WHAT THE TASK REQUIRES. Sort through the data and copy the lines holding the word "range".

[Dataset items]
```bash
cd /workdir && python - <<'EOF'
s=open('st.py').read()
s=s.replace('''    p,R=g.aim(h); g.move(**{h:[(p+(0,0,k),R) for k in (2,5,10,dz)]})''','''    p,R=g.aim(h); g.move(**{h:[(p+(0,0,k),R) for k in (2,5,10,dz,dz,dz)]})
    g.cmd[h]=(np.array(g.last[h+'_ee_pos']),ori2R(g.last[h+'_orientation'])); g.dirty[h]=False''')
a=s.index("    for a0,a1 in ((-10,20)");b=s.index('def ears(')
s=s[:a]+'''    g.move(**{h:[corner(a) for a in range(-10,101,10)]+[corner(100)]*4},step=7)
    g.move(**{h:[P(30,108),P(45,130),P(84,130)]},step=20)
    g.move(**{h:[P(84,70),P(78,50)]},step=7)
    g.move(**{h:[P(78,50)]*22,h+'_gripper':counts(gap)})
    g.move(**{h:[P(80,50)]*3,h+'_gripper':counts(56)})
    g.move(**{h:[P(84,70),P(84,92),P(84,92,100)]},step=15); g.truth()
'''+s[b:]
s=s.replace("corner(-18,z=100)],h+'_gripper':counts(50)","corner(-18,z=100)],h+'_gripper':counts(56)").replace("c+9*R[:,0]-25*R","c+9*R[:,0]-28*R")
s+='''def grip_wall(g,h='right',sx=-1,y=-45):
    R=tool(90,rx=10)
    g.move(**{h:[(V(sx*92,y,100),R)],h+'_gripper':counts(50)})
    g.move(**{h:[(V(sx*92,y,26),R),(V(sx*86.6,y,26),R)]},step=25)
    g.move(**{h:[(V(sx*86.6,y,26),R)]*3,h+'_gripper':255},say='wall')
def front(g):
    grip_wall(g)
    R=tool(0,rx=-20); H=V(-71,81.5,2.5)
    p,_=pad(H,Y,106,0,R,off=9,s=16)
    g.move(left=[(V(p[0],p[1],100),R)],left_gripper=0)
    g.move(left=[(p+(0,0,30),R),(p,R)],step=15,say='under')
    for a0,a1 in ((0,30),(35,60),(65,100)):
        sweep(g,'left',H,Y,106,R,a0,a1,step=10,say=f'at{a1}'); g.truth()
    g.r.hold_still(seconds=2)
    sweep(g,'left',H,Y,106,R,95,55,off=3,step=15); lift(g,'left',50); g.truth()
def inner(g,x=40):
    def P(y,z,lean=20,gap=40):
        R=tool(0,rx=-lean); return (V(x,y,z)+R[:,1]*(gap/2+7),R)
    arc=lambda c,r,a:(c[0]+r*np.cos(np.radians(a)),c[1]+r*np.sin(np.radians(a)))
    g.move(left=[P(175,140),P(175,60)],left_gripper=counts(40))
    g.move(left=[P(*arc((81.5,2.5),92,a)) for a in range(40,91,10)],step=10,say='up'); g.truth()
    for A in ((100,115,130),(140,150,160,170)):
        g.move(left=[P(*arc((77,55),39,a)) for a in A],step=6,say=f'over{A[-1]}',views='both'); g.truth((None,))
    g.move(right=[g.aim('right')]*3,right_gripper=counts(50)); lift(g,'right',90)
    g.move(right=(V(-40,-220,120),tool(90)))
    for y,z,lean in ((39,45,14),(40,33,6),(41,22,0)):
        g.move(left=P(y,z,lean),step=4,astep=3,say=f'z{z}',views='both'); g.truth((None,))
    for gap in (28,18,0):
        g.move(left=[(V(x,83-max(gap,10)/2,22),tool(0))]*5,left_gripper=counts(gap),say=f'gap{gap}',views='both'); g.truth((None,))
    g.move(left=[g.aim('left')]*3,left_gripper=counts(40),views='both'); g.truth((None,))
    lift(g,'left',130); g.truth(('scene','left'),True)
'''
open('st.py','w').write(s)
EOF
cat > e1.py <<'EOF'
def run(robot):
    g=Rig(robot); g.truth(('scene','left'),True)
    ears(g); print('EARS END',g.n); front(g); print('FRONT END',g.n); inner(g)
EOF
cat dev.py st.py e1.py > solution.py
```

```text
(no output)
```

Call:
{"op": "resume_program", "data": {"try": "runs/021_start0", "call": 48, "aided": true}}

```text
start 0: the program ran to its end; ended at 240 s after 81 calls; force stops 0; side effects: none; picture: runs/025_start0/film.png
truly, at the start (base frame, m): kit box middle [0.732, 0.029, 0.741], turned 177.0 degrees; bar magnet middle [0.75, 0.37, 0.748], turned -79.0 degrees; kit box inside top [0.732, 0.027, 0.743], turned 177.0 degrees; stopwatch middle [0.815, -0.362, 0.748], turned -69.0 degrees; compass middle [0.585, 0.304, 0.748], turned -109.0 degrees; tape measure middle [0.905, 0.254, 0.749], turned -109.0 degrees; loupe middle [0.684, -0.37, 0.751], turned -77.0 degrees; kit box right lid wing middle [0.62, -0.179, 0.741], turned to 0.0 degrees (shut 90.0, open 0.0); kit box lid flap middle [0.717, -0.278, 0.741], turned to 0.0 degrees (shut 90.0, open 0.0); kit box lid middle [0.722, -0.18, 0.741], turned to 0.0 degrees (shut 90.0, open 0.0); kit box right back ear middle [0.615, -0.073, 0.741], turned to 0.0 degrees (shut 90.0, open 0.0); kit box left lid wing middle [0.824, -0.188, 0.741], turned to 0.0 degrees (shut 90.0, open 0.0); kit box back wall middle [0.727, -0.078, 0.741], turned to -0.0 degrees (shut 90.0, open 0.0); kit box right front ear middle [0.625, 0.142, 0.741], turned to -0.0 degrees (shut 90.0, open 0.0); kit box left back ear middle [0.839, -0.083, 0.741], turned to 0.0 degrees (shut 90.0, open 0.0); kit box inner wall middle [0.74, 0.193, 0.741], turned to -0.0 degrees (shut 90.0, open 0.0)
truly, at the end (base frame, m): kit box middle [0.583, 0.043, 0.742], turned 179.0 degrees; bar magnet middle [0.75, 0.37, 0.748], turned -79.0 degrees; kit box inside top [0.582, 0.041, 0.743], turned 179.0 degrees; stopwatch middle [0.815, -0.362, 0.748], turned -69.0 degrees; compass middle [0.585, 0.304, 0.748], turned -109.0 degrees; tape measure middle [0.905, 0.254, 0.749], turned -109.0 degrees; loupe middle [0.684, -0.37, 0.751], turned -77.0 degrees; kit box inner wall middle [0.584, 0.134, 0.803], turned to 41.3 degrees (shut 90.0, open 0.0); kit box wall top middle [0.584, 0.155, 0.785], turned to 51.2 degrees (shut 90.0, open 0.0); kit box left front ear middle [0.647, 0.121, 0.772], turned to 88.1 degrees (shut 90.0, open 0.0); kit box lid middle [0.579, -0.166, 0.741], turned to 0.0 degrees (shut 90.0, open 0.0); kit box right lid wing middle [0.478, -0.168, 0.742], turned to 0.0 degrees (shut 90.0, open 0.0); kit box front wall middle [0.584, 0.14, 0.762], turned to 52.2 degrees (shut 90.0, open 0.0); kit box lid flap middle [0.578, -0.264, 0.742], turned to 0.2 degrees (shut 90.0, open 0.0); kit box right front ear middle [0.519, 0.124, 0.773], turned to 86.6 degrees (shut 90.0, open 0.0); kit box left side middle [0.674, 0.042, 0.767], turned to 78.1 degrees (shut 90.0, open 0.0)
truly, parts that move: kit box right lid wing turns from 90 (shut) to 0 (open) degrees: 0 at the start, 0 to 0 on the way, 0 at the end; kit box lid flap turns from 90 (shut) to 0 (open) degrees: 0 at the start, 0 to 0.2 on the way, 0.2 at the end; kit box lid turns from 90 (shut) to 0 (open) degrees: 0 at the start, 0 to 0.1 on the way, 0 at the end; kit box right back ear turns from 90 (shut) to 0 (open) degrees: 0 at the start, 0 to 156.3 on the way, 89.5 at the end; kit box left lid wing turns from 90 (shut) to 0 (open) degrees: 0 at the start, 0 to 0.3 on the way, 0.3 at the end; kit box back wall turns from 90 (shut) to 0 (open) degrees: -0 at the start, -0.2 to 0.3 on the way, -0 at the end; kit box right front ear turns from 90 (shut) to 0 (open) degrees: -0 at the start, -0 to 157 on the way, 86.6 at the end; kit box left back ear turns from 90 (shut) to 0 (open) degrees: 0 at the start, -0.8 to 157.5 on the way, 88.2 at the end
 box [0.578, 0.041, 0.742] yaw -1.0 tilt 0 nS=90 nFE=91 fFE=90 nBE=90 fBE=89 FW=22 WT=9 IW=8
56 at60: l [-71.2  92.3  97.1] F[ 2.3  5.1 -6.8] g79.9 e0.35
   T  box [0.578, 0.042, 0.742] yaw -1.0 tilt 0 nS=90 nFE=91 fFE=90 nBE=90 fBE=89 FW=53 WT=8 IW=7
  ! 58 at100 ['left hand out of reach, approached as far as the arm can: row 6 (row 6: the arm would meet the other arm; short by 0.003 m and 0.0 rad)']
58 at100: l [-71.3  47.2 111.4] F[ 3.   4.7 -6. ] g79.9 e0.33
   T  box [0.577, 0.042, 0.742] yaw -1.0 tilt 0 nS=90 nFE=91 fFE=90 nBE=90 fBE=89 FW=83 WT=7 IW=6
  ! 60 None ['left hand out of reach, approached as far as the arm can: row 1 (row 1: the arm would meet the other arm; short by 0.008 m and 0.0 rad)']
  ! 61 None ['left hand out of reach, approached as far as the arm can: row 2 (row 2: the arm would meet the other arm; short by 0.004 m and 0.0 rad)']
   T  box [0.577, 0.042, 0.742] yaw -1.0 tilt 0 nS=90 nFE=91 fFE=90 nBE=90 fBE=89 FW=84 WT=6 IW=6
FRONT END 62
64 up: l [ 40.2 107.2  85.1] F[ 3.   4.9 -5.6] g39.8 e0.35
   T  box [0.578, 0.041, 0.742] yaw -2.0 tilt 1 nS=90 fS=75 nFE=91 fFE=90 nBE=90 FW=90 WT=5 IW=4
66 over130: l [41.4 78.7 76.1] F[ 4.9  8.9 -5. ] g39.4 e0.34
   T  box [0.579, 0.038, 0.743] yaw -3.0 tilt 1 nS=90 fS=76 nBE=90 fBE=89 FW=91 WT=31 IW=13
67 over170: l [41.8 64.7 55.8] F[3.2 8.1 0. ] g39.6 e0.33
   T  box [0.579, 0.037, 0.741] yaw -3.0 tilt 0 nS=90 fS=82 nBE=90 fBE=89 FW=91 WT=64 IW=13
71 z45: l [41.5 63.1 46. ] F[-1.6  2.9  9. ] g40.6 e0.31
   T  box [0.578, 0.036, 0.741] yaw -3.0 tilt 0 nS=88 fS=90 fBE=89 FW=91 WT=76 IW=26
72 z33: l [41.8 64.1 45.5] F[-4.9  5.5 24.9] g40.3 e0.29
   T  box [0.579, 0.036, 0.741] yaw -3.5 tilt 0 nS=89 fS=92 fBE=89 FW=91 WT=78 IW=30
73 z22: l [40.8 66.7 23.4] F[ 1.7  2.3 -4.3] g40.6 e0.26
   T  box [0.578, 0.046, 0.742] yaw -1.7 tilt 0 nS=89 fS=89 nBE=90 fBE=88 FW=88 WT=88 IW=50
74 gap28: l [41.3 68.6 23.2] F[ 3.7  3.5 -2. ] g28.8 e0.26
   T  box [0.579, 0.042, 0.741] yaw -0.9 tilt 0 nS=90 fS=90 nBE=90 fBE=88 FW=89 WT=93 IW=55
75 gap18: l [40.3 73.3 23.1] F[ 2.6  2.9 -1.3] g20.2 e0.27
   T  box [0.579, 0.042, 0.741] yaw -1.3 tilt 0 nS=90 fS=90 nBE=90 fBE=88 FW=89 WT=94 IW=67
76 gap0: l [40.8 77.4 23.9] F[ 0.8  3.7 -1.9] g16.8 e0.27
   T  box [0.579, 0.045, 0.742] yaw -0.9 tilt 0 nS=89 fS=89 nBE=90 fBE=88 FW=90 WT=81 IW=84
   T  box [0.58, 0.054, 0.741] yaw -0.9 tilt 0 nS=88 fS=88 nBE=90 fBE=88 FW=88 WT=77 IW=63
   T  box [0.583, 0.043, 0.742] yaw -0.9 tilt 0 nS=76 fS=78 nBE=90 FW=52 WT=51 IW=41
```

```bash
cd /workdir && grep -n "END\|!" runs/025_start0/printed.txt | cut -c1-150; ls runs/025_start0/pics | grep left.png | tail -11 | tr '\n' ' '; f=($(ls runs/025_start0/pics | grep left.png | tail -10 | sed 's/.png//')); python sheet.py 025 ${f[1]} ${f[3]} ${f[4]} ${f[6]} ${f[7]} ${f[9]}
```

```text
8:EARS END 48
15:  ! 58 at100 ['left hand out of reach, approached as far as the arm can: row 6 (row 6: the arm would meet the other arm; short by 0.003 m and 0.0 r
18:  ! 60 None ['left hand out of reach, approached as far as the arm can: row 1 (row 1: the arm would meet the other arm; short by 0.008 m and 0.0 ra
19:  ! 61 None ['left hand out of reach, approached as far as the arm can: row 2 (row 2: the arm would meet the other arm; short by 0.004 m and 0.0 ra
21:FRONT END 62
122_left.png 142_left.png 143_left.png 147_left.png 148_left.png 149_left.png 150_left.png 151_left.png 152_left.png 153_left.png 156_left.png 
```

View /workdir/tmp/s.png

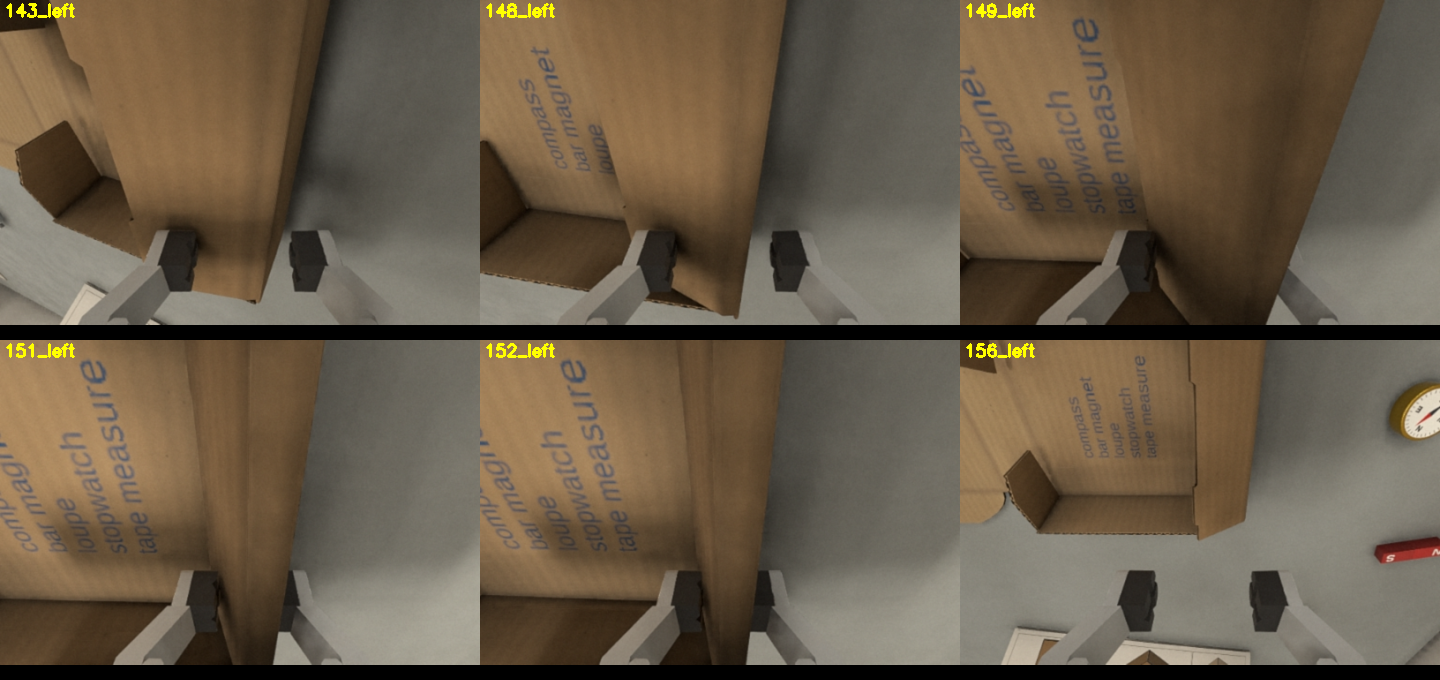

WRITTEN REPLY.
s=s[:a]+'''    g.move(**{h:[corner(a) for a in range(-10,101,10)]+[corner(100)]*4},step=7)
    g.move(left=[P(*arc((81.5,2.5),92,a)) for a in range(40,91,10)],step=10,say='up'); g.truth()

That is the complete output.